Borrowing Power: With vs Without HECS

Consider James, a marketing executive earning $85,000 per year with a $30,000 HECS-HELP debt.

His annual HECS repayments are approximately $2,700.

Based on his circumstances, a lender may approve a home loan of around $410,000. Without HECS repayments, his borrowing capacity could increase to roughly $460,000.

Actual borrowing capacity varies between lenders and individual circumstances.

While HECS rarely prevents someone from qualifying for a home loan, it can reduce borrowing power by tens of thousands of dollars.

HECS vs Other Debts

The impact of HECS is usually less severe than credit cards or personal loans.

HECS does not appear on your credit report and does not directly affect your credit score.

Lenders generally view HECS as a lower-risk obligation because repayments are automatically deducted through the tax system.

By comparison, a large credit card limit or car loan can have a much greater impact on borrowing capacity.

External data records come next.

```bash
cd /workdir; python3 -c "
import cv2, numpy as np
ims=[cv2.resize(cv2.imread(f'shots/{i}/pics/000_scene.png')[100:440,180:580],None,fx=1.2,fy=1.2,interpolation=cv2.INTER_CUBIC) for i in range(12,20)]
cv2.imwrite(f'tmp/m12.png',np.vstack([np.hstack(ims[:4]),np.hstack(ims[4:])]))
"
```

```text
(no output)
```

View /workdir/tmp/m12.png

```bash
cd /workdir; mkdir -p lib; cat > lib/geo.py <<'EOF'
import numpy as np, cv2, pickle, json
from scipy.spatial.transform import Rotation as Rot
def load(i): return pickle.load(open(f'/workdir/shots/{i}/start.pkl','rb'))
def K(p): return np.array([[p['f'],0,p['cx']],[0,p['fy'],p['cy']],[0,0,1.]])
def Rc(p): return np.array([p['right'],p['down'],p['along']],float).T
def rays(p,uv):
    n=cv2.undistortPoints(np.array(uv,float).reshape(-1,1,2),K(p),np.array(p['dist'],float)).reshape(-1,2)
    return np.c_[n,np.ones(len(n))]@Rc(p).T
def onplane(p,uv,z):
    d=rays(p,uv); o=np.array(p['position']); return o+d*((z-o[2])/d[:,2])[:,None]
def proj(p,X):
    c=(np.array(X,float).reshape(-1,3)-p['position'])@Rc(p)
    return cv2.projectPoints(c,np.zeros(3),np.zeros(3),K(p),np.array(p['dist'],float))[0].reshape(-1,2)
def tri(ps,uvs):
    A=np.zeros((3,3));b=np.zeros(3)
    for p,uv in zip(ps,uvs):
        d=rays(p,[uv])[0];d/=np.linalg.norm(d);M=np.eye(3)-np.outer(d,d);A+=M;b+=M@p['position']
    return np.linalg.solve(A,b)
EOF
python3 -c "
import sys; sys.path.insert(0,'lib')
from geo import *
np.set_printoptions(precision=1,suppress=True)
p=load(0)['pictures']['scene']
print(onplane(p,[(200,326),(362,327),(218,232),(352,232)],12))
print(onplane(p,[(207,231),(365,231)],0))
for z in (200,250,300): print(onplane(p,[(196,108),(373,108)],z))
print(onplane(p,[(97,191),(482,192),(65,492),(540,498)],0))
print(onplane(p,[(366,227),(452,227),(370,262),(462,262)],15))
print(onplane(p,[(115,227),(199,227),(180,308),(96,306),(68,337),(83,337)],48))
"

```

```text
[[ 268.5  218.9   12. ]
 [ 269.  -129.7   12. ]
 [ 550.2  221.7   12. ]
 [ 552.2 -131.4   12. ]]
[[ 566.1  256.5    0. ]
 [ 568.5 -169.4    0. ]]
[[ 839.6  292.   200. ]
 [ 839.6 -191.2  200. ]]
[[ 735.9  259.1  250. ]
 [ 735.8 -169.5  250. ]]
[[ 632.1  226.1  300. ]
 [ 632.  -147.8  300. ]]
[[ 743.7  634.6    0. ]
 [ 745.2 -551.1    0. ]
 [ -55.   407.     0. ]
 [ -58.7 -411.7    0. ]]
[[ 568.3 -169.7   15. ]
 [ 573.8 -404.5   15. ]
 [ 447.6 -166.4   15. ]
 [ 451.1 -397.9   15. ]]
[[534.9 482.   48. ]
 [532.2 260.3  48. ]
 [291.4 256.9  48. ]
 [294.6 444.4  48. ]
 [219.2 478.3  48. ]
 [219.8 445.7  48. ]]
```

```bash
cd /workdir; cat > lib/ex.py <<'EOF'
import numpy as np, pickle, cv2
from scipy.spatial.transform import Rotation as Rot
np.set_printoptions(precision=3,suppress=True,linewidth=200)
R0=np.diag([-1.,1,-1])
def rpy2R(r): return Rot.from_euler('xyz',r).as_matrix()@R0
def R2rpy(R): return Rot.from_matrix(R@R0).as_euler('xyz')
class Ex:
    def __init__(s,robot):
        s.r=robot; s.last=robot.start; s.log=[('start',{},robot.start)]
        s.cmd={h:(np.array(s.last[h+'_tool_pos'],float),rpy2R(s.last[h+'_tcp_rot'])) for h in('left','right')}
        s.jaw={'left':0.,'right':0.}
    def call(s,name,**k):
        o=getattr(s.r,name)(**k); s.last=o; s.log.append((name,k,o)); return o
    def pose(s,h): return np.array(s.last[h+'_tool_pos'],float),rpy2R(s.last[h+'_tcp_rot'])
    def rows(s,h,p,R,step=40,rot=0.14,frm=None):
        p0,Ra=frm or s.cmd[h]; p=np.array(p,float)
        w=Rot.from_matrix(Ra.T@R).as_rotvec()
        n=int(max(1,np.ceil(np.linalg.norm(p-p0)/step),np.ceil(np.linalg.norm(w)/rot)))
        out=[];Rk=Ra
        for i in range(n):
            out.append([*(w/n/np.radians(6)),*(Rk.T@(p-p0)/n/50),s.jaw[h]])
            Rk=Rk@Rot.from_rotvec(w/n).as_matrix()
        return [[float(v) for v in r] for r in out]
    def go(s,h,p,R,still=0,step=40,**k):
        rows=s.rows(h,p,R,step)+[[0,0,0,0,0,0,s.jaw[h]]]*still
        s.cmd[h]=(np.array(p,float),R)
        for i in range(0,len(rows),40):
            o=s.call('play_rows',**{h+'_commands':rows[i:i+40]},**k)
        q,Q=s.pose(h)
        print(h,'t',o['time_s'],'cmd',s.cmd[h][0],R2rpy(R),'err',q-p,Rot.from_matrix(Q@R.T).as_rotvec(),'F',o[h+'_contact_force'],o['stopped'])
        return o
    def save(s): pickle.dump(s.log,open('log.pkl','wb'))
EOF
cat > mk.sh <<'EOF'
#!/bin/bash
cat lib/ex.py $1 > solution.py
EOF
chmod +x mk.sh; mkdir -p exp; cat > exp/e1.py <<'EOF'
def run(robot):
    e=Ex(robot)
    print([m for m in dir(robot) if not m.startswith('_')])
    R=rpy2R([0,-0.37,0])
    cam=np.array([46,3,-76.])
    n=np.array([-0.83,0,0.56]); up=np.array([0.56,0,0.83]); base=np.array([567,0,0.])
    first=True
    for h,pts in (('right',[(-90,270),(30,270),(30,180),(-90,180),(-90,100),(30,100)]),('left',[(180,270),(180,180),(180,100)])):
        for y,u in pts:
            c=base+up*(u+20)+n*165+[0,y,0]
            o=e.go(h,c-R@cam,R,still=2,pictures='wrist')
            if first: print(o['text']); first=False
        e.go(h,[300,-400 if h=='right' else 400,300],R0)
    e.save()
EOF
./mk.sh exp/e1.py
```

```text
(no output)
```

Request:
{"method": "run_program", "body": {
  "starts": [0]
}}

In many cases, reducing or closing a large credit card limit can increase borrowing capacity significantly.

Income Thresholds Matter

Recent changes have reduced the impact of HECS on many borrowers.

From the 2025-26 financial year, compulsory HELP repayments do not begin until your income exceeds $67,000.

In addition, Australia now uses a marginal repayment system. This means repayments apply only to the portion of your income above the $67,000 threshold.

Under the previous system, repayment rates applied to your entire income once you crossed the threshold.

As a result, many borrowers now make lower compulsory repayments.

This can improve borrowing capacity because less income is allocated to HELP repayments.

The 20% HELP Debt Reduction

The Federal Government has also introduced a one-off 20% reduction to eligible HELP debts.

The reduction applies to HELP and other student loan balances that existed on 1 June 2025.

For many borrowers, this has significantly reduced their outstanding student debt.

While lenders generally focus on your current repayment amount rather than your total balance, a lower debt balance may help if your HELP debt is likely to be repaid sooner.

Combined with the higher repayment threshold and marginal repayment system, these reforms have improved the position for many first-home buyers and property investors.

2. How Lenders View HECS Debt (Policies & Criteria)

How lenders view he's

Historically, lenders included HECS-HELP debt when calculating a borrower’s debt-to-income (DTI) ratio.

A higher DTI can reduce borrowing capacity because it indicates a greater debt burden. However, recent regulatory changes have improved the position for many borrowers with HECS debt.

Different Lenders Use Different Methods

Not every lender assesses HECS in the same way.

Some lenders treat HECS repayments as a reduction to your income. Others include them as an ongoing expense.

While both approaches measure affordability, they can produce different borrowing limits.

In the past, some borrowers faced a form of double counting. This occurred because HECS repayments reduced income before tax, while lenders assessed borrowing capacity using after-tax income.

Many lenders have since refined their assessment methods.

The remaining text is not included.